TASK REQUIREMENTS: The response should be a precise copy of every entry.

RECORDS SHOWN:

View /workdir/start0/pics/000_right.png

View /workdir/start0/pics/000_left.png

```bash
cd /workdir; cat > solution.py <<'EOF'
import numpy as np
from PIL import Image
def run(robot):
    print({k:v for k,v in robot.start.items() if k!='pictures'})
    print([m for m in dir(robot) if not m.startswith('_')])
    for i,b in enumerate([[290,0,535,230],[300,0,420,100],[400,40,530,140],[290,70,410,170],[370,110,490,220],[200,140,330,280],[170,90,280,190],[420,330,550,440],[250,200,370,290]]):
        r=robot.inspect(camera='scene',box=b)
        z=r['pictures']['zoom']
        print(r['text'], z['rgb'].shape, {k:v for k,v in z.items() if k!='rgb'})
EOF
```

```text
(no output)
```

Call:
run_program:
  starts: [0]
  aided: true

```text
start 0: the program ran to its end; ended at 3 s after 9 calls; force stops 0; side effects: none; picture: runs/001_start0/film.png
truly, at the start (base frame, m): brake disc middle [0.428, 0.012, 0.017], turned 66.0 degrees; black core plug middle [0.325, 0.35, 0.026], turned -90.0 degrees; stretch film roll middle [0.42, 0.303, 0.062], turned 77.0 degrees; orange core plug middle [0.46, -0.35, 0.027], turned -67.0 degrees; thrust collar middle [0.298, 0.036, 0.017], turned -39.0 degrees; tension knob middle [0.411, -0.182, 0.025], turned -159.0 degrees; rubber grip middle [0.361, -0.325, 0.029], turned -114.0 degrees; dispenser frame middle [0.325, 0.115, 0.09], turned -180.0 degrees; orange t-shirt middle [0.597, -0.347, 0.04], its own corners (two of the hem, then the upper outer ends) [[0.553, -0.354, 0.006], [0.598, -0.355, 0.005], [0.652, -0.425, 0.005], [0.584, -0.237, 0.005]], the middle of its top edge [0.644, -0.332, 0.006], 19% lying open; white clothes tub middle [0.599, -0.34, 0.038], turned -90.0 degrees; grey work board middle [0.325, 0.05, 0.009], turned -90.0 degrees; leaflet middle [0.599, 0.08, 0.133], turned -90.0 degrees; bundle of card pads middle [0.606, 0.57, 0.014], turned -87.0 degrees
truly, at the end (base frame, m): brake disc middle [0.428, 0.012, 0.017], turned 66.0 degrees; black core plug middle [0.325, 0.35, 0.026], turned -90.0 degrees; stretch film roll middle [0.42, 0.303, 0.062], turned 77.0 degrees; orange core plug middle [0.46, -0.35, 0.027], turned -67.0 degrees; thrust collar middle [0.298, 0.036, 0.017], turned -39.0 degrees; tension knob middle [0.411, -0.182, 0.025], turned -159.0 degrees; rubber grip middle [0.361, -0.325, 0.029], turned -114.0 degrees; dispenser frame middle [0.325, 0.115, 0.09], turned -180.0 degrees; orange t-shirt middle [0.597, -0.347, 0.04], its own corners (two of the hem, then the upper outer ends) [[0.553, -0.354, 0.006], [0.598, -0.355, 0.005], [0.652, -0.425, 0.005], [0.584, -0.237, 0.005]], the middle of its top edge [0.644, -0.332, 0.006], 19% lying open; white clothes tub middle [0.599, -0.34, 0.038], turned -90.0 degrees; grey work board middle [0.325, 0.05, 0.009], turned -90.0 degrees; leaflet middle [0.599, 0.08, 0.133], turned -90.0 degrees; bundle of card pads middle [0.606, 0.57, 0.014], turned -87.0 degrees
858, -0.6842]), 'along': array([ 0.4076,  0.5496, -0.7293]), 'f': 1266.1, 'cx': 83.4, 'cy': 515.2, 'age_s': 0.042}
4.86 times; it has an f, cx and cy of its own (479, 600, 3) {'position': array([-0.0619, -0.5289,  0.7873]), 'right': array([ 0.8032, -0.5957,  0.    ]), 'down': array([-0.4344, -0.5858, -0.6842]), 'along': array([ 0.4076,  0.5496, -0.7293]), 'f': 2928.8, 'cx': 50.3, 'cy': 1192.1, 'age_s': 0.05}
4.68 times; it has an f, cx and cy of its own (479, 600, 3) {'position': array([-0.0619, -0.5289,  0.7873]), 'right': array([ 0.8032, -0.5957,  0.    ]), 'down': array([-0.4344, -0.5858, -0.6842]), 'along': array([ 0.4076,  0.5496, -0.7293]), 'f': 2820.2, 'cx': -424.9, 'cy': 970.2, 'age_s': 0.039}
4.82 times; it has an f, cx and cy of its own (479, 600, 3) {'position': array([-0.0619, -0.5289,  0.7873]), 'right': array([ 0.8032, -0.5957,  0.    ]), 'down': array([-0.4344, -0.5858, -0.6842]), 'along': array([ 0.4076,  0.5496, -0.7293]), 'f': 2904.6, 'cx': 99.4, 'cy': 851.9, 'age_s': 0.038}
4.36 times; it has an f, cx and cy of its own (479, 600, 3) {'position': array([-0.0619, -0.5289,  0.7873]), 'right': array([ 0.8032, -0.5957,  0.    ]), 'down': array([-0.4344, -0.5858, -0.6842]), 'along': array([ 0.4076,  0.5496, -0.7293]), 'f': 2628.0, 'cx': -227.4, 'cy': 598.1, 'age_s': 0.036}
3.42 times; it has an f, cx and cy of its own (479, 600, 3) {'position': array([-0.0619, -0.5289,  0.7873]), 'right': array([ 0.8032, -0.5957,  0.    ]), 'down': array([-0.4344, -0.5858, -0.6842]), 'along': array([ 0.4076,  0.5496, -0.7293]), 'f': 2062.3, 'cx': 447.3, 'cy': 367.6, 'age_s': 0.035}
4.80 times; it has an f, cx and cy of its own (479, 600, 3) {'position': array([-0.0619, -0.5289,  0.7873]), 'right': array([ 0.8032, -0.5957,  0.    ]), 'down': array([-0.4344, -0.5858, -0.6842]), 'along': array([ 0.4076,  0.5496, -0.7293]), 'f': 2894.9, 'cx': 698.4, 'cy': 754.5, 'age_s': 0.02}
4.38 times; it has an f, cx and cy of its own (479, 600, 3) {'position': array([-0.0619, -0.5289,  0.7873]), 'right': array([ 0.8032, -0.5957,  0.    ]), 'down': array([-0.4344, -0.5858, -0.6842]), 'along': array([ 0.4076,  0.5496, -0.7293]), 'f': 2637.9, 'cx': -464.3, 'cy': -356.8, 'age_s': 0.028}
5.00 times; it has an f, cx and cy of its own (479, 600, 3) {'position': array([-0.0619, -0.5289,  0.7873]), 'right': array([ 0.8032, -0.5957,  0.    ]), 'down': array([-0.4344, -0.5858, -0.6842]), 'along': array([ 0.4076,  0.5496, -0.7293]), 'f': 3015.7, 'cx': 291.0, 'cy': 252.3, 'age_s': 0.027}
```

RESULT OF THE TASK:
View /workdir/start0/pics/000_right.png

View /workdir/start0/pics/000_left.png

```bash
cd /workdir; cat > solution.py <<'EOF'
import numpy as np
from PIL import Image
def run(robot):
    print({k:v for k,v in robot.start.items() if k!='pictures'})
    print([m for m in dir(robot) if not m.startswith('_')])
    for i,b in enumerate([[290,0,535,230],[300,0,420,100],[400,40,530,140],[290,70,410,170],[370,110,490,220],[200,140,330,280],[170,90,280,190],[420,330,550,440],[250,200,370,290]]):
        r=robot.inspect(camera='scene',box=b)
        z=r['pictures']['zoom']
        print(r['text'], z['rgb'].shape, {k:v for k,v in z.items() if k!='rgb'})
EOF
```

```text
(no output)
```

Call:
run_program:
  starts: [0]
  aided: true

```text
start 0: the program ran to its end; ended at 3 s after 9 calls; force stops 0; side effects: none; picture: runs/001_start0/film.png
truly, at the start (base frame, m): brake disc middle [0.428, 0.012, 0.017], turned 66.0 degrees; black core plug middle [0.325, 0.35, 0.026], turned -90.0 degrees; stretch film roll middle [0.42, 0.303, 0.062], turned 77.0 degrees; orange core plug middle [0.46, -0.35, 0.027], turned -67.0 degrees; thrust collar middle [0.298, 0.036, 0.017], turned -39.0 degrees; tension knob middle [0.411, -0.182, 0.025], turned -159.0 degrees; rubber grip middle [0.361, -0.325, 0.029], turned -114.0 degrees; dispenser frame middle [0.325, 0.115, 0.09], turned -180.0 degrees; orange t-shirt middle [0.597, -0.347, 0.04], its own corners (two of the hem, then the upper outer ends) [[0.553, -0.354, 0.006], [0.598, -0.355, 0.005], [0.652, -0.425, 0.005], [0.584, -0.237, 0.005]], the middle of its top edge [0.644, -0.332, 0.006], 19% lying open; white clothes tub middle [0.599, -0.34, 0.038], turned -90.0 degrees; grey work board middle [0.325, 0.05, 0.009], turned -90.0 degrees; leaflet middle [0.599, 0.08, 0.133], turned -90.0 degrees; bundle of card pads middle [0.606, 0.57, 0.014], turned -87.0 degrees
truly, at the end (base frame, m): brake disc middle [0.428, 0.012, 0.017], turned 66.0 degrees; black core plug middle [0.325, 0.35, 0.026], turned -90.0 degrees; stretch film roll middle [0.42, 0.303, 0.062], turned 77.0 degrees; orange core plug middle [0.46, -0.35, 0.027], turned -67.0 degrees; thrust collar middle [0.298, 0.036, 0.017], turned -39.0 degrees; tension knob middle [0.411, -0.182, 0.025], turned -159.0 degrees; rubber grip middle [0.361, -0.325, 0.029], turned -114.0 degrees; dispenser frame middle [0.325, 0.115, 0.09], turned -180.0 degrees; orange t-shirt middle [0.597, -0.347, 0.04], its own corners (two of the hem, then the upper outer ends) [[0.553, -0.354, 0.006], [0.598, -0.355, 0.005], [0.652, -0.425, 0.005], [0.584, -0.237, 0.005]], the middle of its top edge [0.644, -0.332, 0.006], 19% lying open; white clothes tub middle [0.599, -0.34, 0.038], turned -90.0 degrees; grey work board middle [0.325, 0.05, 0.009], turned -90.0 degrees; leaflet middle [0.599, 0.08, 0.133], turned -90.0 degrees; bundle of card pads middle [0.606, 0.57, 0.014], turned -87.0 degrees
858, -0.6842]), 'along': array([ 0.4076,  0.5496, -0.7293]), 'f': 1266.1, 'cx': 83.4, 'cy': 515.2, 'age_s': 0.042}
4.86 times; it has an f, cx and cy of its own (479, 600, 3) {'position': array([-0.0619, -0.5289,  0.7873]), 'right': array([ 0.8032, -0.5957,  0.    ]), 'down': array([-0.4344, -0.5858, -0.6842]), 'along': array([ 0.4076,  0.5496, -0.7293]), 'f': 2928.8, 'cx': 50.3, 'cy': 1192.1, 'age_s': 0.05}
4.68 times; it has an f, cx and cy of its own (479, 600, 3) {'position': array([-0.0619, -0.5289,  0.7873]), 'right': array([ 0.8032, -0.5957,  0.    ]), 'down': array([-0.4344, -0.5858, -0.6842]), 'along': array([ 0.4076,  0.5496, -0.7293]), 'f': 2820.2, 'cx': -424.9, 'cy': 970.2, 'age_s': 0.039}
4.82 times; it has an f, cx and cy of its own (479, 600, 3) {'position': array([-0.0619, -0.5289,  0.7873]), 'right': array([ 0.8032, -0.5957,  0.    ]), 'down': array([-0.4344, -0.5858, -0.6842]), 'along': array([ 0.4076,  0.5496, -0.7293]), 'f': 2904.6, 'cx': 99.4, 'cy': 851.9, 'age_s': 0.038}
4.36 times; it has an f, cx and cy of its own (479, 600, 3) {'position': array([-0.0619, -0.5289,  0.7873]), 'right': array([ 0.8032, -0.5957,  0.    ]), 'down': array([-0.4344, -0.5858, -0.6842]), 'along': array([ 0.4076,  0.5496, -0.7293]), 'f': 2628.0, 'cx': -227.4, 'cy': 598.1, 'age_s': 0.036}
3.42 times; it has an f, cx and cy of its own (479, 600, 3) {'position': array([-0.0619, -0.5289,  0.7873]), 'right': array([ 0.8032, -0.5957,  0.    ]), 'down': array([-0.4344, -0.5858, -0.6842]), 'along': array([ 0.4076,  0.5496, -0.7293]), 'f': 2062.3, 'cx': 447.3, 'cy': 367.6, 'age_s': 0.035}
4.80 times; it has an f, cx and cy of its own (479, 600, 3) {'position': array([-0.0619, -0.5289,  0.7873]), 'right': array([ 0.8032, -0.5957,  0.    ]), 'down': array([-0.4344, -0.5858, -0.6842]), 'along': array([ 0.4076,  0.5496, -0.7293]), 'f': 2894.9, 'cx': 698.4, 'cy': 754.5, 'age_s': 0.02}
4.38 times; it has an f, cx and cy of its own (479, 600, 3) {'position': array([-0.0619, -0.5289,  0.7873]), 'right': array([ 0.8032, -0.5957,  0.    ]), 'down': array([-0.4344, -0.5858, -0.6842]), 'along': array([ 0.4076,  0.5496, -0.7293]), 'f': 2637.9, 'cx': -464.3, 'cy': -356.8, 'age_s': 0.028}
5.00 times; it has an f, cx and cy of its own (479, 600, 3) {'position': array([-0.0619, -0.5289,  0.7873]), 'right': array([ 0.8032, -0.5957,  0.    ]), 'down': array([-0.4344, -0.5858, -0.6842]), 'along': array([ 0.4076,  0.5496, -0.7293]), 'f': 3015.7, 'cx': 291.0, 'cy': 252.3, 'age_s': 0.027}
```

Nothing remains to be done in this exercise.